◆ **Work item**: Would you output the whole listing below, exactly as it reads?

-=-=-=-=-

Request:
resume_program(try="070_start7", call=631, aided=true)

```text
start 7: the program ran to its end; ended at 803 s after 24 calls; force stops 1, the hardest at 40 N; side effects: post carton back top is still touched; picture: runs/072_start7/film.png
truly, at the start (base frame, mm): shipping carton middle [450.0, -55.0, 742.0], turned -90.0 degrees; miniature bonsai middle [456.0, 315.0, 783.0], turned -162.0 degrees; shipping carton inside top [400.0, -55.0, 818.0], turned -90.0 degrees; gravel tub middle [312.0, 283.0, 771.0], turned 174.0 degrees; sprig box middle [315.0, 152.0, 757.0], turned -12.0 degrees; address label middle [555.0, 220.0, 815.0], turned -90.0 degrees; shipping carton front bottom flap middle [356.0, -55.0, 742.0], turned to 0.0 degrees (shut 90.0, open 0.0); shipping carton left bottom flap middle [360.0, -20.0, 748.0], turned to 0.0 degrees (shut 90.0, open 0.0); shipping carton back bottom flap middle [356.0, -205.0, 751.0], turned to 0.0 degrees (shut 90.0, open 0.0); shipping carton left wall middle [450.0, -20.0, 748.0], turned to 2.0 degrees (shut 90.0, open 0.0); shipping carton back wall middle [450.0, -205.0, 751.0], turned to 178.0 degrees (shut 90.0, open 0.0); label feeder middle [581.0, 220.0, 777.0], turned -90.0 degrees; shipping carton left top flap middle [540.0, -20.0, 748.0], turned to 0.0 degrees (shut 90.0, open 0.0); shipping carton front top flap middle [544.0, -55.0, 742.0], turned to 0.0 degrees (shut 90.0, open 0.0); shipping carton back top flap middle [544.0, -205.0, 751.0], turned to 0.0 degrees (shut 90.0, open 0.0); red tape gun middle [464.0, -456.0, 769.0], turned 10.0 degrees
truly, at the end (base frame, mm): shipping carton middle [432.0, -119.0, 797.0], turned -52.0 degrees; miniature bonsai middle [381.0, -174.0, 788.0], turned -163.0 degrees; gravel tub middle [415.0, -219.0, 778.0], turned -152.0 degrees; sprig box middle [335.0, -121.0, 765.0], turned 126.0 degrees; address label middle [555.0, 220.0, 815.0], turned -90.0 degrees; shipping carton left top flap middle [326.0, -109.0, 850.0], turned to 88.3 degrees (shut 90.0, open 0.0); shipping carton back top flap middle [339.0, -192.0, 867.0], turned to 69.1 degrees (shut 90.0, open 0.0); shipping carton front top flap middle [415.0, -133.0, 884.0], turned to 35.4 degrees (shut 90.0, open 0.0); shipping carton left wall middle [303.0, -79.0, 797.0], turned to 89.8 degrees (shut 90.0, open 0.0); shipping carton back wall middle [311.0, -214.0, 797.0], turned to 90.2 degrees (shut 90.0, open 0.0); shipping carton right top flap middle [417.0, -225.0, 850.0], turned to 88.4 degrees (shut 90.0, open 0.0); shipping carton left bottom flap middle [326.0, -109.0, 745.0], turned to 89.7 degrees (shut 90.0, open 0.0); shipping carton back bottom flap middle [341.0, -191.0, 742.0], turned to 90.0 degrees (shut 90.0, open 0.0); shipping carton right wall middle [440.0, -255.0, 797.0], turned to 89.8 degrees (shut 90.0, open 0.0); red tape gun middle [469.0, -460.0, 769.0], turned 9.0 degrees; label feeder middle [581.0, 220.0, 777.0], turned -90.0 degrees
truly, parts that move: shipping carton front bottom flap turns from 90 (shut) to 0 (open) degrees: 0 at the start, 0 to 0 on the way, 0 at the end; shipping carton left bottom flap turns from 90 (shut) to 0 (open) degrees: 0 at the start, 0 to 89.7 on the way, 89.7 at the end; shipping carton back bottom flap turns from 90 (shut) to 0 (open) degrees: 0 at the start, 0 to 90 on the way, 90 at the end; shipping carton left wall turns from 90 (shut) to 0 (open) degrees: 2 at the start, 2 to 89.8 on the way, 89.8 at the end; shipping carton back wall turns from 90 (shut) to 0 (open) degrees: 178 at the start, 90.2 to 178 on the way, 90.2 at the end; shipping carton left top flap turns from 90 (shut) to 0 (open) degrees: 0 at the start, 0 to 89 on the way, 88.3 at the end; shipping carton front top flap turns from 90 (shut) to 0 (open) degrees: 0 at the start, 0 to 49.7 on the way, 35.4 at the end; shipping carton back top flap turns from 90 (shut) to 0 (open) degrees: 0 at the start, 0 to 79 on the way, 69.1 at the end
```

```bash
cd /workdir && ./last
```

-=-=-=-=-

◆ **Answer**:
Request:
resume_program(try="070_start7", call=631, aided=true)

```text
start 7: the program ran to its end; ended at 803 s after 24 calls; force stops 1, the hardest at 40 N; side effects: post carton back top is still touched; picture: runs/072_start7/film.png
truly, at the start (base frame, mm): shipping carton middle [450.0, -55.0, 742.0], turned -90.0 degrees; miniature bonsai middle [456.0, 315.0, 783.0], turned -162.0 degrees; shipping carton inside top [400.0, -55.0, 818.0], turned -90.0 degrees; gravel tub middle [312.0, 283.0, 771.0], turned 174.0 degrees; sprig box middle [315.0, 152.0, 757.0], turned -12.0 degrees; address label middle [555.0, 220.0, 815.0], turned -90.0 degrees; shipping carton front bottom flap middle [356.0, -55.0, 742.0], turned to 0.0 degrees (shut 90.0, open 0.0); shipping carton left bottom flap middle [360.0, -20.0, 748.0], turned to 0.0 degrees (shut 90.0, open 0.0); shipping carton back bottom flap middle [356.0, -205.0, 751.0], turned to 0.0 degrees (shut 90.0, open 0.0); shipping carton left wall middle [450.0, -20.0, 748.0], turned to 2.0 degrees (shut 90.0, open 0.0); shipping carton back wall middle [450.0, -205.0, 751.0], turned to 178.0 degrees (shut 90.0, open 0.0); label feeder middle [581.0, 220.0, 777.0], turned -90.0 degrees; shipping carton left top flap middle [540.0, -20.0, 748.0], turned to 0.0 degrees (shut 90.0, open 0.0); shipping carton front top flap middle [544.0, -55.0, 742.0], turned to 0.0 degrees (shut 90.0, open 0.0); shipping carton back top flap middle [544.0, -205.0, 751.0], turned to 0.0 degrees (shut 90.0, open 0.0); red tape gun middle [464.0, -456.0, 769.0], turned 10.0 degrees
truly, at the end (base frame, mm): shipping carton middle [432.0, -119.0, 797.0], turned -52.0 degrees; miniature bonsai middle [381.0, -174.0, 788.0], turned -163.0 degrees; gravel tub middle [415.0, -219.0, 778.0], turned -152.0 degrees; sprig box middle [335.0, -121.0, 765.0], turned 126.0 degrees; address label middle [555.0, 220.0, 815.0], turned -90.0 degrees; shipping carton left top flap middle [326.0, -109.0, 850.0], turned to 88.3 degrees (shut 90.0, open 0.0); shipping carton back top flap middle [339.0, -192.0, 867.0], turned to 69.1 degrees (shut 90.0, open 0.0); shipping carton front top flap middle [415.0, -133.0, 884.0], turned to 35.4 degrees (shut 90.0, open 0.0); shipping carton left wall middle [303.0, -79.0, 797.0], turned to 89.8 degrees (shut 90.0, open 0.0); shipping carton back wall middle [311.0, -214.0, 797.0], turned to 90.2 degrees (shut 90.0, open 0.0); shipping carton right top flap middle [417.0, -225.0, 850.0], turned to 88.4 degrees (shut 90.0, open 0.0); shipping carton left bottom flap middle [326.0, -109.0, 745.0], turned to 89.7 degrees (shut 90.0, open 0.0); shipping carton back bottom flap middle [341.0, -191.0, 742.0], turned to 90.0 degrees (shut 90.0, open 0.0); shipping carton right wall middle [440.0, -255.0, 797.0], turned to 89.8 degrees (shut 90.0, open 0.0); red tape gun middle [469.0, -460.0, 769.0], turned 9.0 degrees; label feeder middle [581.0, 220.0, 777.0], turned -90.0 degrees
truly, parts that move: shipping carton front bottom flap turns from 90 (shut) to 0 (open) degrees: 0 at the start, 0 to 0 on the way, 0 at the end; shipping carton left bottom flap turns from 90 (shut) to 0 (open) degrees: 0 at the start, 0 to 89.7 on the way, 89.7 at the end; shipping carton back bottom flap turns from 90 (shut) to 0 (open) degrees: 0 at the start, 0 to 90 on the way, 90 at the end; shipping carton left wall turns from 90 (shut) to 0 (open) degrees: 2 at the start, 2 to 89.8 on the way, 89.8 at the end; shipping carton back wall turns from 90 (shut) to 0 (open) degrees: 178 at the start, 90.2 to 178 on the way, 90.2 at the end; shipping carton left top flap turns from 90 (shut) to 0 (open) degrees: 0 at the start, 0 to 89 on the way, 88.3 at the end; shipping carton front top flap turns from 90 (shut) to 0 (open) degrees: 0 at the start, 0 to 49.7 on the way, 35.4 at the end; shipping carton back top flap turns from 90 (shut) to 0 (open) degrees: 0 at the start, 0 to 79 on the way, 69.1 at the end
```

```bash
cd /workdir && ./last
```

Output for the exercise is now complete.